The pulse sequences include 3D anatomical recordings for morphometric measurements, DTI for fiber tracking, and quantitative assessment of regional white matter integrity. The DTI analyses included computing the diffusion tensor and its derived FA index. FA values were computed for each subject in the left and right frontal lobes and temporal and occipital lobes: Figures 1 and 2 show where the regions of interest (ROIs) were placed.

Figure 1.

Fractional anisotropy (FA) with regions of interest (ROIs) displayed for one of our patients: (A) Right frontal lobe; (B) left frontal lobe; (C) right temporal lobe; (D) left temporal lobe; (E) right occipital lobe; and (F) left occipital lobe.

Figure 2.

An example of diffusion tensor imaging MRI in a patient with dementia.

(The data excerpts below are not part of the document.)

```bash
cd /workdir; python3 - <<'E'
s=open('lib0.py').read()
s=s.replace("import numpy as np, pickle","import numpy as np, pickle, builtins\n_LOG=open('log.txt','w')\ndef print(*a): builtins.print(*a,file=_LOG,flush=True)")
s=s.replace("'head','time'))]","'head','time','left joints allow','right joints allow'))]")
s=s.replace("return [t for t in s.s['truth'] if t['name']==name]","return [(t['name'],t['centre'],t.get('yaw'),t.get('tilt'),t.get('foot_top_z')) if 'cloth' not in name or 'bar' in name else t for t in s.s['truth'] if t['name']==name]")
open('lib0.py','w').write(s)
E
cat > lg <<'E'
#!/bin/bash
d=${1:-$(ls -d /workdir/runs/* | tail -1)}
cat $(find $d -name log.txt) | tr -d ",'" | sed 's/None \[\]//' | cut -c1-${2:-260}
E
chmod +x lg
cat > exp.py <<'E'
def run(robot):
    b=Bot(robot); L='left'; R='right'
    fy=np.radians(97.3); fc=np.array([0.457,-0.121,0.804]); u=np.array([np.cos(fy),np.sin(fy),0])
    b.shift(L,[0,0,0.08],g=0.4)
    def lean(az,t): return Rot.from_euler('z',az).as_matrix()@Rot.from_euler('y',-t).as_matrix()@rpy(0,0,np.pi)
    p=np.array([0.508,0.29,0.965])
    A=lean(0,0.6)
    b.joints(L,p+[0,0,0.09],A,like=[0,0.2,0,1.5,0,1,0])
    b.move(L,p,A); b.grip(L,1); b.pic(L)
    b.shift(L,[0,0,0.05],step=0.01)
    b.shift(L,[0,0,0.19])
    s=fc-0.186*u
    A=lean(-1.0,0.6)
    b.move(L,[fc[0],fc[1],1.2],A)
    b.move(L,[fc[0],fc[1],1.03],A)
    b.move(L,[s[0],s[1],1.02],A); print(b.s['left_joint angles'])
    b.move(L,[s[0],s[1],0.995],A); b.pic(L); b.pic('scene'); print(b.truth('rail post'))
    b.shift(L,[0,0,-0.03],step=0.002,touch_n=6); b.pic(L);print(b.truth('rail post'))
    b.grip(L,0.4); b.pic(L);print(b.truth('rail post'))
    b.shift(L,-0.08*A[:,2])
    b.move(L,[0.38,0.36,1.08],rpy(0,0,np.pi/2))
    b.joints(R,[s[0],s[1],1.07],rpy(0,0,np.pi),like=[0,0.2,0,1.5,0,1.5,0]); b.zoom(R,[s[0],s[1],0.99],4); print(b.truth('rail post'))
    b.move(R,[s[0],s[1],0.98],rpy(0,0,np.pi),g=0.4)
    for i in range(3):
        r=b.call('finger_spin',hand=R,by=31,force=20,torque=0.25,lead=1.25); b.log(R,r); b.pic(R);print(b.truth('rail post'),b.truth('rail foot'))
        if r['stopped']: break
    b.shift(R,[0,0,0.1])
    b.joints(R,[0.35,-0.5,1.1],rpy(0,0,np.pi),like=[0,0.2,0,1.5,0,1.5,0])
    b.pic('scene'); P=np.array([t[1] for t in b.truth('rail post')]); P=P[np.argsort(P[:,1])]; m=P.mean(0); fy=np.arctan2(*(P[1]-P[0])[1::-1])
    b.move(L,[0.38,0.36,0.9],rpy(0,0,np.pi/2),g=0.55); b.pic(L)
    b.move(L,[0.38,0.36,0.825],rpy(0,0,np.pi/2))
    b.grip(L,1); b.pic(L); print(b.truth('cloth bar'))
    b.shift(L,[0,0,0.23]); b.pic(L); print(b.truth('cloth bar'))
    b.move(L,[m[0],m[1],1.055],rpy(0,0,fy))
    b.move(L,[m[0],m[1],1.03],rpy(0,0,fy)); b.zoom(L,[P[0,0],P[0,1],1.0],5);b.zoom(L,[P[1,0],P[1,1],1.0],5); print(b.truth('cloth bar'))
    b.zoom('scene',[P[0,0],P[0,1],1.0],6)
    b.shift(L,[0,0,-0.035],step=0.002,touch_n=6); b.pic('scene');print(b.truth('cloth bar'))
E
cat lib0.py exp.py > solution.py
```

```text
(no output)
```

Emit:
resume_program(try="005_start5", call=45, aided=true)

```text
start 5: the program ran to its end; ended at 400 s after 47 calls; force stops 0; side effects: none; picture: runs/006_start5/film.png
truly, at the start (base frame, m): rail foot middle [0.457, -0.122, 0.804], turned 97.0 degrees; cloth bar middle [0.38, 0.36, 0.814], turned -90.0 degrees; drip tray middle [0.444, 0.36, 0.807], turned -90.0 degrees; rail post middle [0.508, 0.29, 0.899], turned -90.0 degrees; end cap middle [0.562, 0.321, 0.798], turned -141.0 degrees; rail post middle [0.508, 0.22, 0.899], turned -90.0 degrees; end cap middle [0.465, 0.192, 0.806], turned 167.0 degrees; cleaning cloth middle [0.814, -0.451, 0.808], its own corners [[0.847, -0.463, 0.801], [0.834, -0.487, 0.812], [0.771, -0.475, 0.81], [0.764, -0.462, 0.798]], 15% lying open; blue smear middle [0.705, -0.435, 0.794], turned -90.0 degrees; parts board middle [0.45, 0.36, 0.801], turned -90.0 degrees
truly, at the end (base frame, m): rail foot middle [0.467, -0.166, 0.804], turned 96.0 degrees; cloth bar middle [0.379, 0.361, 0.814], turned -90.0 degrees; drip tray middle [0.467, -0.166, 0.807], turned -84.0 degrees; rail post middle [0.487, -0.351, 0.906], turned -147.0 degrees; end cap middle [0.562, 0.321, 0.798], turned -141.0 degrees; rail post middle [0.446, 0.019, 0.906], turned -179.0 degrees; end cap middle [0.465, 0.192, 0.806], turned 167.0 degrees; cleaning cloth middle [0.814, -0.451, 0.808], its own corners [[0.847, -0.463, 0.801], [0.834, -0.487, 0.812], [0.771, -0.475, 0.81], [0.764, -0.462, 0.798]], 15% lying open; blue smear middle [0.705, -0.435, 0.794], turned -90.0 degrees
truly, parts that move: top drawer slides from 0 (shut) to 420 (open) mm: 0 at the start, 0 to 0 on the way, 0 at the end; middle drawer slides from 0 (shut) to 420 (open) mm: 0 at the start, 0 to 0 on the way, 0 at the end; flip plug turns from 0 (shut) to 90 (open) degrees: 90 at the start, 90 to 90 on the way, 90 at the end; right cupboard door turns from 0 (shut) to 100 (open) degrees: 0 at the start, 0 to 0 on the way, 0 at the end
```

The readings and ROI placements were initially done by two observers independently (MN and JTG) and then as a consensus. Next, both experts computed the FA values over defined voxels within the agreed ROIs using the vendor’s post-processing tools. We performed statistical analysis on independent report of FA values. All clinical tests were correlated to the DTI results. We performed logistic regression analyses with lasso penalization, trained using 10-fold cross-validation, in order to analyze the results. The presence or absence of behavioral problems was used as a binary response variable, and the covariates were the FA values from the frontal, temporal, and occipital lobes averaged across hemispheres, together with the MMSE and CDT, to determine whether the two groups had appropriately matched levels of dementia. The lasso penalization will have the effect of shrinking small parameter values to exactly zero, providing parsimonious and interpretable maximum likelihood estimate values. The strength of the penalization was established using 10-fold cross-validation. The covariates were normalized to have zero mean and unit variance to enable direct interpretation of the scale of the β parameters of the regression model.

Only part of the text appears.